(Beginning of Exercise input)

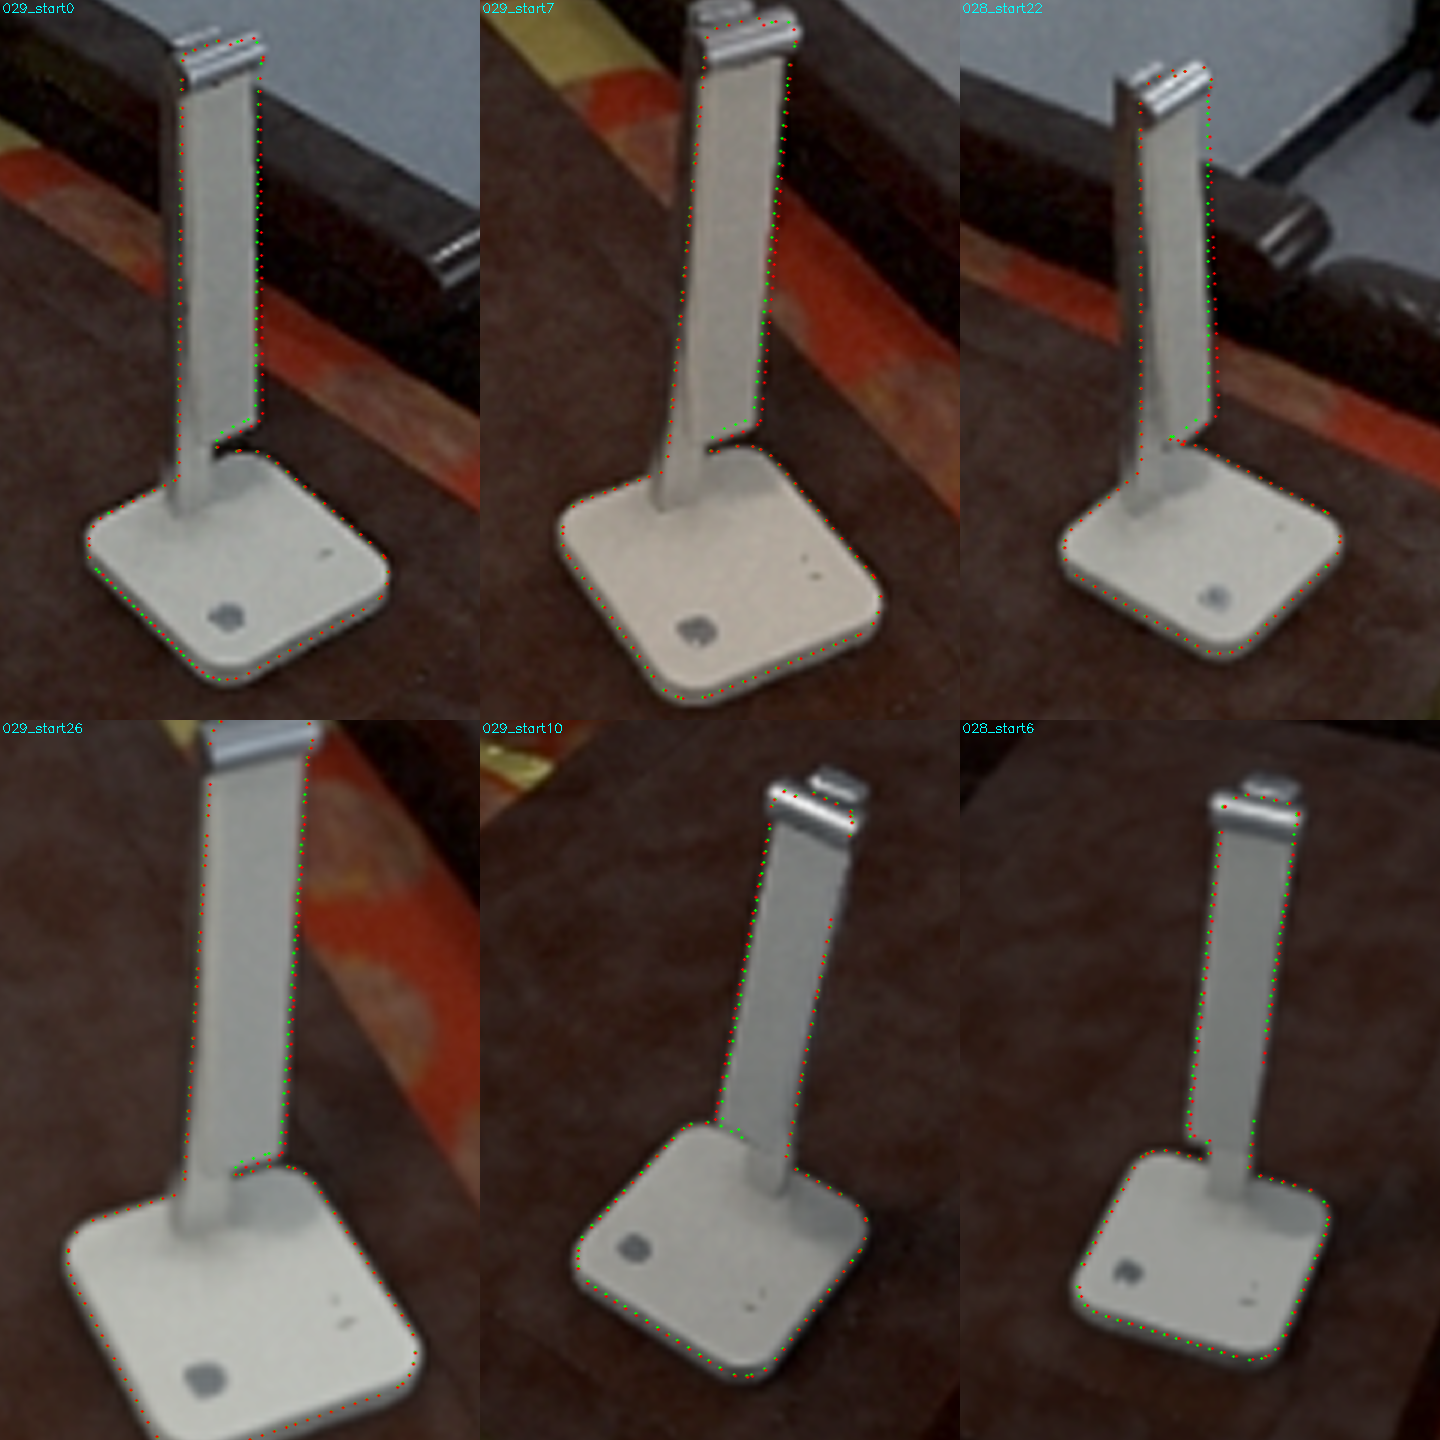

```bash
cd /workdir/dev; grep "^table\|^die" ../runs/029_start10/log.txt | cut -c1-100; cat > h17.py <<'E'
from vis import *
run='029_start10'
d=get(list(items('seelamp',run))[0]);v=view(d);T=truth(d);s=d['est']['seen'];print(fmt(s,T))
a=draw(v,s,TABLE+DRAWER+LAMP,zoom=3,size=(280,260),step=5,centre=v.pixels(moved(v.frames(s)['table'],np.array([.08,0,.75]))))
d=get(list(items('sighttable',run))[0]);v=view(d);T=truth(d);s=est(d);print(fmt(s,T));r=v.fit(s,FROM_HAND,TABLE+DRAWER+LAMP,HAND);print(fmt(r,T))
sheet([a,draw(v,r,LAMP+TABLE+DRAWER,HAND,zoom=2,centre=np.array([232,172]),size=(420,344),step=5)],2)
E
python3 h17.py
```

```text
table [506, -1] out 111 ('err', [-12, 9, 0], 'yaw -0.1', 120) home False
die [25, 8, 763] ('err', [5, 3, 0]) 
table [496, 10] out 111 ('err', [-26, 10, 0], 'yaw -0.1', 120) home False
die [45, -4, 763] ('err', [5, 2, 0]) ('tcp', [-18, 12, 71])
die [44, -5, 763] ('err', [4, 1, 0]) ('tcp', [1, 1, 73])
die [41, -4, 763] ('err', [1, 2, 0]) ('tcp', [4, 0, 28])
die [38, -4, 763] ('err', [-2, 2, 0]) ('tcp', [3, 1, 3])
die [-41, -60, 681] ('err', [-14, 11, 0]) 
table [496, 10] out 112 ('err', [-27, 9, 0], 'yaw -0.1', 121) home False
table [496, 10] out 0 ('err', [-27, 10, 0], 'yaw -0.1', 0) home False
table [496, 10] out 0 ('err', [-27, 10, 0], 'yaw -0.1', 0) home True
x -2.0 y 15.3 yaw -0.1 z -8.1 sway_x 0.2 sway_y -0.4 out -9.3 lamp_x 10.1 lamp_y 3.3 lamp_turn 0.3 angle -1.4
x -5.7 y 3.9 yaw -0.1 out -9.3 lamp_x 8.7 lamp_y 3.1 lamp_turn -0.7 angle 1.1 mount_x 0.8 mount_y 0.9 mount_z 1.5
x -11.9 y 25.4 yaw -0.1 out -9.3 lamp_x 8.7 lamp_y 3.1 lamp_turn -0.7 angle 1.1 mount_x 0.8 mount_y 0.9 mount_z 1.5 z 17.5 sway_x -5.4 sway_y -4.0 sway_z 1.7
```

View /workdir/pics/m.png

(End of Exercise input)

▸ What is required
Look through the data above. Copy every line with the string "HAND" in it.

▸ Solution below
d=get(list(items('sighttable',run))[0]);v=view(d);T=truth(d);s=est(d);print(fmt(s,T));r=v.fit(s,FROM_HAND,TABLE+DRAWER+LAMP,HAND);print(fmt(r,T))
sheet([a,draw(v,r,LAMP+TABLE+DRAWER,HAND,zoom=2,centre=np.array([232,172]),size=(420,344),step=5)],2)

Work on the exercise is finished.